If $X$ and $B$ are topological spaces and $A\subset B$ a closed subspace with inclusion function $\alpha:A\rightarrow B$, and continuous mapping $f:A\rightarrow X$.
We define the equivalence relation "$\sim$" on $X\coprod B$ as $inc_X\circ f(a)\sim inc_B\circ\alpha(a)$ for each $a\in A$. We thus define $Y:=(X\coprod Y)/\sim$ (quotient space).
It was shown (universal property of the pushout) that given a commuting diagram marked in the below picture of solid maps/arrows, there exists a unique mapping $g:Y\rightarrow W$, which makes the whole diagram commutative.
I want to somehow use this property (I think) to show there exists a homoemorphism $h$ from $Y$ to $(V\times W)^{\infty}$
I honestly have no clue how to approach this problem, and would appreciate a hint or two to guide me in the right direction. Any help would be much appreciated!

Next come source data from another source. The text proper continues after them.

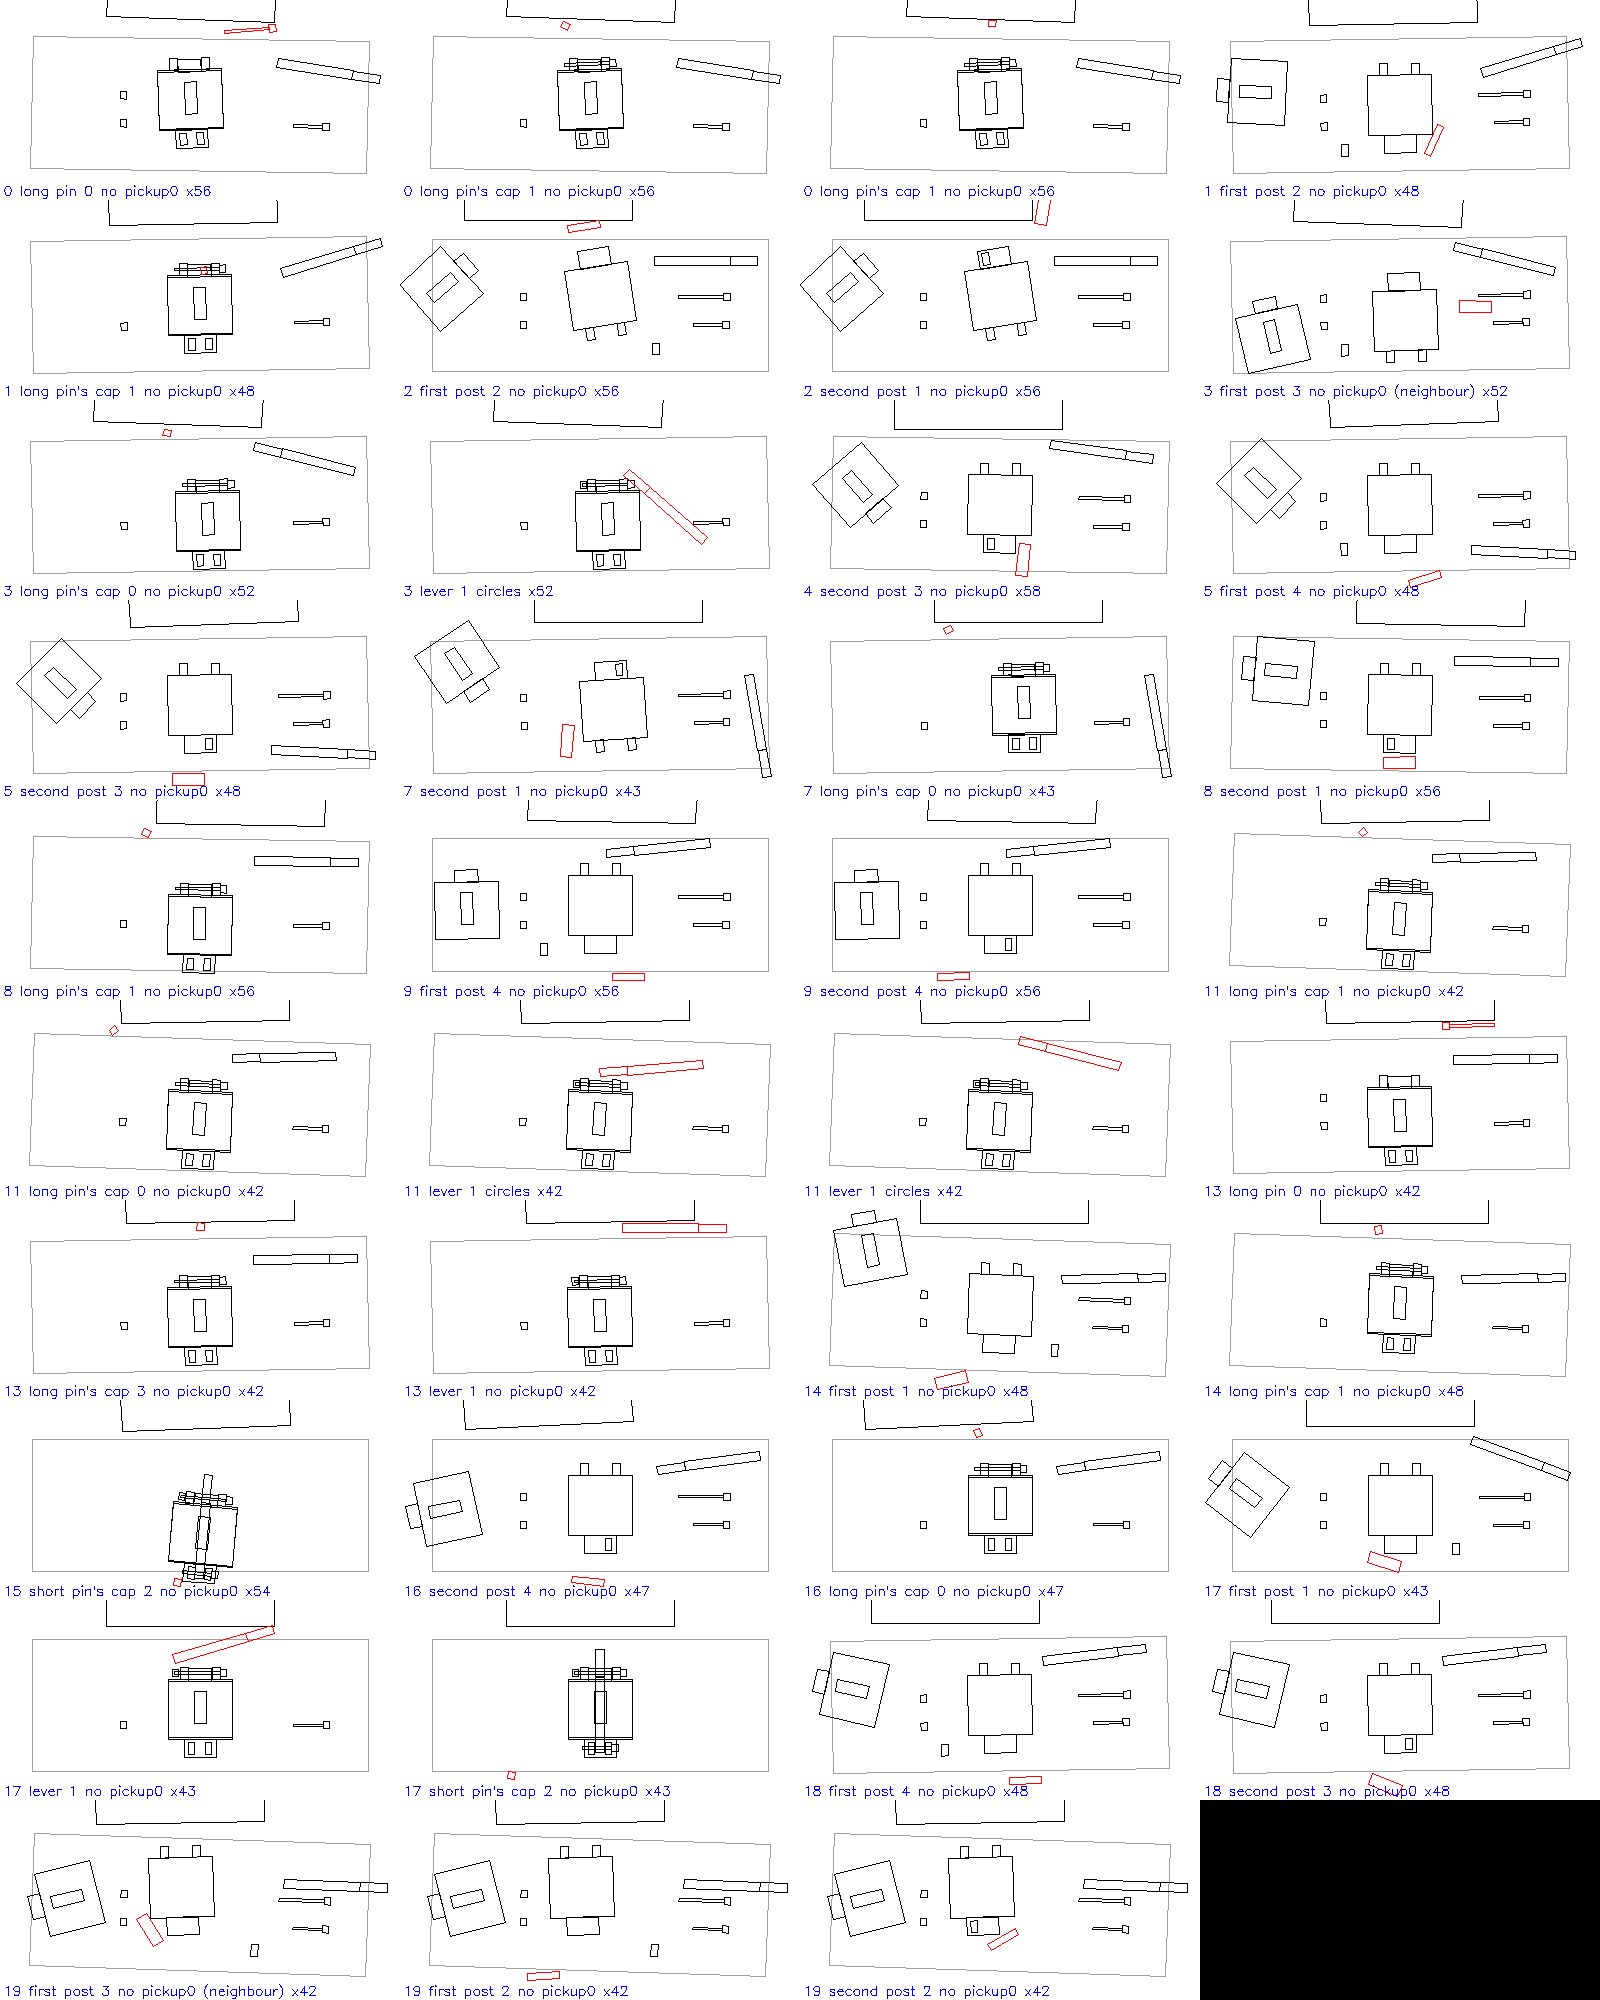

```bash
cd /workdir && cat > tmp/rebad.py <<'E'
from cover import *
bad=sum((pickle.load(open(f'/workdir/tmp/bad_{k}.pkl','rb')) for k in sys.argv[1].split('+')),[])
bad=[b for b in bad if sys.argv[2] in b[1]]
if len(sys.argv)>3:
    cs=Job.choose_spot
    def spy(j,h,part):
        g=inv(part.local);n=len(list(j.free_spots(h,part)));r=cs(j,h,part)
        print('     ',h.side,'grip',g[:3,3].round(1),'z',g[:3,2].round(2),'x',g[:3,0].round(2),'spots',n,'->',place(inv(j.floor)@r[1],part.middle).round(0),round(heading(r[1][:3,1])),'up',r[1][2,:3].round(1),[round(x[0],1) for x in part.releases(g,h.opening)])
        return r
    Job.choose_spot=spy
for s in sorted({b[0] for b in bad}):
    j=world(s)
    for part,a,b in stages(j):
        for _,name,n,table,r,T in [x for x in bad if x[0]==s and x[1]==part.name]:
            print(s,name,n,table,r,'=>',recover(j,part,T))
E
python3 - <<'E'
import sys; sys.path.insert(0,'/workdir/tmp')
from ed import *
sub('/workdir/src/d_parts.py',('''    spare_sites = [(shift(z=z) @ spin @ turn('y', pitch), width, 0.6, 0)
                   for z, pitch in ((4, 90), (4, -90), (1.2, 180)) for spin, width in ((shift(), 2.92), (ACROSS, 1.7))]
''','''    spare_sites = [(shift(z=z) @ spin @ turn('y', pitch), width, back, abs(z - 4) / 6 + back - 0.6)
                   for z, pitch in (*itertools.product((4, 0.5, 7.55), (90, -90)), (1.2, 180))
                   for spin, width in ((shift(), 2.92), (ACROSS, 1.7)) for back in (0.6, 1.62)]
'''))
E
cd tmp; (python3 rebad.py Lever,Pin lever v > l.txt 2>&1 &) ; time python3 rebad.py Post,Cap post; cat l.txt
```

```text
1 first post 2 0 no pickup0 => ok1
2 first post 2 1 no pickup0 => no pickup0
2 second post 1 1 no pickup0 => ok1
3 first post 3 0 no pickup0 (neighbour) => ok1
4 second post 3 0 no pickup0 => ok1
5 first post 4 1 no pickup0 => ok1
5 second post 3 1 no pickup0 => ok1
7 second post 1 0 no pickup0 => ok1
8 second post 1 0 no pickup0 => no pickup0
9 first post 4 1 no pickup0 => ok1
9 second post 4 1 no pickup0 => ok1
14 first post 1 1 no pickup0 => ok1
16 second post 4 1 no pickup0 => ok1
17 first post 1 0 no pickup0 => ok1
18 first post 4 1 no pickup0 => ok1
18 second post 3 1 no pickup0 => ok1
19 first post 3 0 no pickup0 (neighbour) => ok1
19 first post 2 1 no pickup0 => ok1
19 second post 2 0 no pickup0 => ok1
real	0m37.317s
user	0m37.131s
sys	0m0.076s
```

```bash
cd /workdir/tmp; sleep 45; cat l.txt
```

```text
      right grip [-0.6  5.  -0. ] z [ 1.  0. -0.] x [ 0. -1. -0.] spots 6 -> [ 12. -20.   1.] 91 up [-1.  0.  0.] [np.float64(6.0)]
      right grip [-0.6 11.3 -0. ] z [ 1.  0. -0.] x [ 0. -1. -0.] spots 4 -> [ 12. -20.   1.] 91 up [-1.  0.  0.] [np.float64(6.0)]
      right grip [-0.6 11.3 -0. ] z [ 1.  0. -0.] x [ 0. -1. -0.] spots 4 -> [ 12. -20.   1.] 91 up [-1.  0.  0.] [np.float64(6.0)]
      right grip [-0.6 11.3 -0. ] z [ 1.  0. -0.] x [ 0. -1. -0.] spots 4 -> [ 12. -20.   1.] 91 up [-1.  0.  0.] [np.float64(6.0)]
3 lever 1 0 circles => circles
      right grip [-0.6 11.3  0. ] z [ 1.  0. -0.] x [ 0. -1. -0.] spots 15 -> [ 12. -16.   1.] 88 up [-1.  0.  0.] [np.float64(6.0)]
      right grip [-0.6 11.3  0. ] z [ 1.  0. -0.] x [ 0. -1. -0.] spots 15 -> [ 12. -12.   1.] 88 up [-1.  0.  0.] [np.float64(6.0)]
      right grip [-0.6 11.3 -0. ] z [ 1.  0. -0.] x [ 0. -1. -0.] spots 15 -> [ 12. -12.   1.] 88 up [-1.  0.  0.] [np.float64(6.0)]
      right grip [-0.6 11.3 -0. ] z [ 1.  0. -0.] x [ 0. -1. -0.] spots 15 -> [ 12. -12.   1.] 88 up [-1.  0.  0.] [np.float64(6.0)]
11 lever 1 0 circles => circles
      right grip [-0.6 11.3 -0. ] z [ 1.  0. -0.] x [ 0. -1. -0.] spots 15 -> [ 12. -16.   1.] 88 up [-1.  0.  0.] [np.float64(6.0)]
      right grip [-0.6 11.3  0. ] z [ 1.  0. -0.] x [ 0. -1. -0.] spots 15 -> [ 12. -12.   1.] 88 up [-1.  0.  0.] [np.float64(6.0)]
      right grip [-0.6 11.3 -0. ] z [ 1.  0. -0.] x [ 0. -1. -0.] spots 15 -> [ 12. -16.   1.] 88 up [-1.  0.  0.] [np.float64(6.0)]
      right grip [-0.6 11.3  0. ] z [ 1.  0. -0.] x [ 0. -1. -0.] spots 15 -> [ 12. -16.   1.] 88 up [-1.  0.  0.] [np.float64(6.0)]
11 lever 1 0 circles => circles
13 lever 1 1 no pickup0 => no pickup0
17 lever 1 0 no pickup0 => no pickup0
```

Have a look at the catgorical definition of pushout. It is enough to show that $(V\times W)^\infty$ has the universal property. That's because pushouts are unique up to isomorphism.
I will use $V^\infty\vee W^\infty$, i.e. the wedge sum instead of $(V^\infty\times\{\infty\})\cup(\{\infty\}\times W^\infty)$ because thats what it is.
So we have a commutative diagram
$$\begin{CD} V^{\infty}\vee W^{\infty} @>{i}>> V^{\infty}\times W^{\infty}\\ @VVV @VV{f}V\\ \{\infty\} @>{g}>> (V\times W)^\infty \end{CD} $$
So $i$ is the inclusion, $g(\infty)=\infty$ and
$$f(v,w)=\left\{\begin{matrix}\infty &\text{if }v=\infty\text{ or }w=\infty \\ (v,w) &\text{otherwise}\end{matrix}\right.$$
So this is the first part of the universal property. I encourage you to check that the diagram commutes and that $f$ is continuous.
Lets have a look at the second part of the universal property. Assume that $$\begin{CD} V^{\infty}\vee W^{\infty} @>{i}>> V^{\infty}\times W^{\infty}\\ @VVV @VV{a}V\\ \{\infty\} @>{b}>> P \end{CD} $$
is some commutative diagram. Define
$$\phi:(V\times W)^\infty\to P$$ $$\phi(v,w)=a(v,w)$$ $$\phi(\infty)=b(\infty)$$
So obviously $\phi\circ f=a$ and $\phi\circ g=b$. So all that is left is to show that $\phi$ is continuous. Can you complete the proof?
Side note: If you look carefuly at each function I've defined you will see that there's no magic here. These are just natural choices.